Understanding Appendix removal surgery: A Comprehensive Guide to why, when how Appendicitis is treated.
🩺 Appendicitis: Causes, Diagnosis, Complications & Treatment
🧬 Introduction
Appendicitis is a medical emergency that results from inflammation of the appendix, a small, finger-shaped pouch located in the lower right side of the abdomen. Although the appendix does not have a clearly defined function, its inflammation can lead to serious, even life-threatening complications if not treated promptly. Appendicitis is more common in females than males.
🧠 Differential Diagnoses of Appendicitis
When evaluating a patient with right lower abdominal pain, especially a married female of reproductive age, it’s essential to consider the following differential diagnoses:
- Twisted ovarian cyst
- Ruptured uterus during pregnancy
- PID (Pelvic Inflammatory Disease)
Ectopic Pregnancy
- In both male and female:
- Right-sided ureteric calculi
- Urinary tract infections (UTI)
🔬 Diagnosis of Appendicitis
Initial Investigations:
- Complete Blood Count (CBC): Usually shows elevated white blood cells indicating infection.

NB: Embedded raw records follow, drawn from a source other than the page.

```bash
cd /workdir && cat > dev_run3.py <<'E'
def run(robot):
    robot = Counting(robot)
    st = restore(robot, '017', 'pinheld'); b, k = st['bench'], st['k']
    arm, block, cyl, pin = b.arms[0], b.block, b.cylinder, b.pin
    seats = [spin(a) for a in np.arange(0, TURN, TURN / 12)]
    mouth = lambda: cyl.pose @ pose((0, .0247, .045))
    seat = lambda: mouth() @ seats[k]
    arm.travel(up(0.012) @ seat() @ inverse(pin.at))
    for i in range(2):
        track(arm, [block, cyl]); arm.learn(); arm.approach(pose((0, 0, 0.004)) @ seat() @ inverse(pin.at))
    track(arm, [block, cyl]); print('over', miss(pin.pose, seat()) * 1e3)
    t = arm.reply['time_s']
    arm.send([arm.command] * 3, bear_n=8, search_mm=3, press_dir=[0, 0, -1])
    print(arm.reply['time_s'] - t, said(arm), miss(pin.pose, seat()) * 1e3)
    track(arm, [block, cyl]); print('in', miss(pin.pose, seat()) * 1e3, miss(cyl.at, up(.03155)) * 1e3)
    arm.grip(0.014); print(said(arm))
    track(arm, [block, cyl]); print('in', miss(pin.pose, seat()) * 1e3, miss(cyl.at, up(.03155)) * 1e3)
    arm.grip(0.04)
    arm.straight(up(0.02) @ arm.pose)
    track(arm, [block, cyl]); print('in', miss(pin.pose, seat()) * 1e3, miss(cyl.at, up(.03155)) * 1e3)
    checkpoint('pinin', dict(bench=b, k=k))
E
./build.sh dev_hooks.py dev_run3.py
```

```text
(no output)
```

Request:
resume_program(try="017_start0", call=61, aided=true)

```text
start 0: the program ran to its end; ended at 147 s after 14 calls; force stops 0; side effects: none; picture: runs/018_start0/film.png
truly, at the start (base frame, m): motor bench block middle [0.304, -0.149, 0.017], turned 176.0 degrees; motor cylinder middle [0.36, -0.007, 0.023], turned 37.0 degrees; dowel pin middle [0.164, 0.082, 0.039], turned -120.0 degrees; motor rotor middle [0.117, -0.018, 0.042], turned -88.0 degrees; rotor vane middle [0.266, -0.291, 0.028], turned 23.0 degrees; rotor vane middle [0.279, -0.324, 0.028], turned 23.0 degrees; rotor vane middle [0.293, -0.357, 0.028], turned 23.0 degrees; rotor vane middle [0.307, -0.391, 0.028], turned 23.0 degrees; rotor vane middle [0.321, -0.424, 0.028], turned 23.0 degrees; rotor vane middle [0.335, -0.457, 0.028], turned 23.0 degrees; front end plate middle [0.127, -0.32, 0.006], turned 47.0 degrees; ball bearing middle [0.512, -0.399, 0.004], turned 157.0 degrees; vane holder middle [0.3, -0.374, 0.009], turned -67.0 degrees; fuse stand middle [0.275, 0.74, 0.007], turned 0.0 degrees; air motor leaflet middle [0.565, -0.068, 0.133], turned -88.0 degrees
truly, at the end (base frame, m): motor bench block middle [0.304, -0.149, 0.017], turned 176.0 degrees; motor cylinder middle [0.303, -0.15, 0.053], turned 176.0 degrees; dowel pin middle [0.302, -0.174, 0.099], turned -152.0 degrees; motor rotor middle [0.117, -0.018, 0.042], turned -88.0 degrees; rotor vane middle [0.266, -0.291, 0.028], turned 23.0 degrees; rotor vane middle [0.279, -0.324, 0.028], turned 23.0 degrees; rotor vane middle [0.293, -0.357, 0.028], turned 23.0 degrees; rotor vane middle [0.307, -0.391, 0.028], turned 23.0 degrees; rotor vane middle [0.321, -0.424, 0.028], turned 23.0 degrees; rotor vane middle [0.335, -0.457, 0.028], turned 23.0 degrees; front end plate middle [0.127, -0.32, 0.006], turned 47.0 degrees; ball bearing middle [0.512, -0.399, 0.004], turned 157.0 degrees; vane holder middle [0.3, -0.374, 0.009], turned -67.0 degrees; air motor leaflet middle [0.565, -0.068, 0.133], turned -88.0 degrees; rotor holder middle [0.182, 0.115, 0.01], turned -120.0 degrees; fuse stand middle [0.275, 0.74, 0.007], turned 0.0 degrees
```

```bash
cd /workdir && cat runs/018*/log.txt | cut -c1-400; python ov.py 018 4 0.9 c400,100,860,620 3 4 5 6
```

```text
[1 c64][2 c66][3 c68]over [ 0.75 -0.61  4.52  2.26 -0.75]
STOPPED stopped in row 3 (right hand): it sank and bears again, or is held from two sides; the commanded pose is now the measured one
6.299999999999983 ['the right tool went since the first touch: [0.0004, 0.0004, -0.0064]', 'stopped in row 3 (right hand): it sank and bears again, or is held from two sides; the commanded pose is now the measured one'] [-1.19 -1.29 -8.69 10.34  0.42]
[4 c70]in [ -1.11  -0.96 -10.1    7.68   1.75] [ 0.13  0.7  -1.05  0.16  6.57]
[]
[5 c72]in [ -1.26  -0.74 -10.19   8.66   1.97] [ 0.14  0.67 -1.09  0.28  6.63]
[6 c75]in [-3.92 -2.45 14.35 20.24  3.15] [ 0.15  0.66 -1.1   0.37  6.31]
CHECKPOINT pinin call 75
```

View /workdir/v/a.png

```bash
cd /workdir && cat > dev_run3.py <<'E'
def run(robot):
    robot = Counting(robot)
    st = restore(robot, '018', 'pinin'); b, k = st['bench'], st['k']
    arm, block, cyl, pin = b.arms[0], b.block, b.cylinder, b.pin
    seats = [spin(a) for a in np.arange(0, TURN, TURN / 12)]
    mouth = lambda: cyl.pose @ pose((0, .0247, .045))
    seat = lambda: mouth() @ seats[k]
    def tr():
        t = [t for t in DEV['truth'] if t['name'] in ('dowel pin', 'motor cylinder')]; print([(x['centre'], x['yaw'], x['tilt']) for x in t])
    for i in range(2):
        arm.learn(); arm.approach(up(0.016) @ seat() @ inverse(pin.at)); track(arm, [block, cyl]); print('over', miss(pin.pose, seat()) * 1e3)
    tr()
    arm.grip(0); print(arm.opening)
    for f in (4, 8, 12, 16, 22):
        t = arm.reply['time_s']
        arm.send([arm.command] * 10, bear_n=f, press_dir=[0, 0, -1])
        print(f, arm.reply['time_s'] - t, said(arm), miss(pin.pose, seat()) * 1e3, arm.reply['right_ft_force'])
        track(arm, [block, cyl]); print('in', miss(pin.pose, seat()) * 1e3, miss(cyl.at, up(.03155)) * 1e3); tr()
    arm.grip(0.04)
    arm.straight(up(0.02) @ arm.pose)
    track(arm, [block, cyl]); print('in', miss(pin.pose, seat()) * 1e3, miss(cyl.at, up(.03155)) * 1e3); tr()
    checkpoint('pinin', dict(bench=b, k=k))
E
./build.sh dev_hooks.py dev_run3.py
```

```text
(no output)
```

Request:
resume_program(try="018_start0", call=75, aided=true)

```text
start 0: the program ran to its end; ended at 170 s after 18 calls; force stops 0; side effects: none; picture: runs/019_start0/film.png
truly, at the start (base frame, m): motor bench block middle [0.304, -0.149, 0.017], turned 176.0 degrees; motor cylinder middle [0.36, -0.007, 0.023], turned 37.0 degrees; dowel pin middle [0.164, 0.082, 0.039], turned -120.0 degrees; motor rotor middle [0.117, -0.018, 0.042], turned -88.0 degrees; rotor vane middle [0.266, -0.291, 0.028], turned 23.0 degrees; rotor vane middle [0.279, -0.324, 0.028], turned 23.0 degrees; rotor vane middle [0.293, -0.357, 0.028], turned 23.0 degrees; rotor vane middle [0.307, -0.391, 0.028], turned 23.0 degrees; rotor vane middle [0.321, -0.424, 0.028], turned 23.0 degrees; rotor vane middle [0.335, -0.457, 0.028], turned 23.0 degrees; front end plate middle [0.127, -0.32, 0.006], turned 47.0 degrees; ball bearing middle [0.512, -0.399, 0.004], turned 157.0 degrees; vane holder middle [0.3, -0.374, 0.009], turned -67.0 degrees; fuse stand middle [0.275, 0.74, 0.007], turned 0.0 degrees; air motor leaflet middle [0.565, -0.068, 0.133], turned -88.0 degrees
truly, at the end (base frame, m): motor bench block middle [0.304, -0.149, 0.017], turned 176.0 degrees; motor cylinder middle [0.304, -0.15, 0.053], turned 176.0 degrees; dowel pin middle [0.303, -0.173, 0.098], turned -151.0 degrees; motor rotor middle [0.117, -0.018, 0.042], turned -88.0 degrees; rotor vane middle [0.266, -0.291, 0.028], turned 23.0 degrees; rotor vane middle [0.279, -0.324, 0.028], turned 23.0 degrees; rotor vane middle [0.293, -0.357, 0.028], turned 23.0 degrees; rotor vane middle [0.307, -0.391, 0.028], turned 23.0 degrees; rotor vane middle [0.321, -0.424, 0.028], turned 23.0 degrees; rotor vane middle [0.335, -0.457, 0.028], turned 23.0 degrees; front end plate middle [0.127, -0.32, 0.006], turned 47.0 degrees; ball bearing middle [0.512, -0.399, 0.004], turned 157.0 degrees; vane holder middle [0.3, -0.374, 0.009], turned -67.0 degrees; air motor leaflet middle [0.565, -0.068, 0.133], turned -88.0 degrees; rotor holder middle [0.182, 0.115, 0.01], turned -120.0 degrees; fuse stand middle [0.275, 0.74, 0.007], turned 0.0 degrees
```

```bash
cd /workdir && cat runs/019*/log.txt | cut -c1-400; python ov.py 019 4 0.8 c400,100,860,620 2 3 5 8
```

- Urine Routine Examination (Urine RE): Done to exclude urinary tract infection or ureteric stones.
- Ultrasonogram (USG): Helps visualize an inflamed or swollen appendix, appendicular lump, or abscess.
🧮 Alvarado Score for Appendicitis Diagnosis (Total Score: 0–9)
Mnemonic: MANTRELS
Symptom | Meaning | Score |
---|---|---|
M | Migratory right iliac fossa pain | 2 |
A | Anorexia (loss of appetite) | 1 |
N | Neutrophilic leukocytosis | 2 |
T | Tenderness in right lower quadrant | 1 |
R | Rebound tenderness | 1 |
E | Elevated temperature (fever) | 1 |
L | Leukocytosis with a left shift | 1 |
A score of 7 or more strongly suggests acute appendicitis.
⚕️ Treatment
✅ Primary and Definitive Treatment
Appendectomy – Appendix removal surgery. This can be done through:
- Open surgery (using classical incisions like Gridiron, Lanz, or Rutherford Morrison)
- Laparoscopic surgery (minimally invasive)
⚠️ If Not Treated Timely, Appendicitis Can Lead to:
- Sequelae of appendicitis
- Auto-resolution (rare)
- Appendicular lump – a palpable mass due to inflamed appendix surrounded by omentum and bowel
- Periappendicular abscess
- Burst of appendicular lump
- Localized pus formation
- Peritonitis
- Generalized peritonitis
🩹 Management of Appendicular Lump (If Surgery is Not Immediately Possible)
When an appendicular lump forms (usually after 3–4 days of inflammation), immediate surgery is contraindicated due to high risk of complications. In such cases, conservative management is initiated using the Ochsner-Sherren Regimen.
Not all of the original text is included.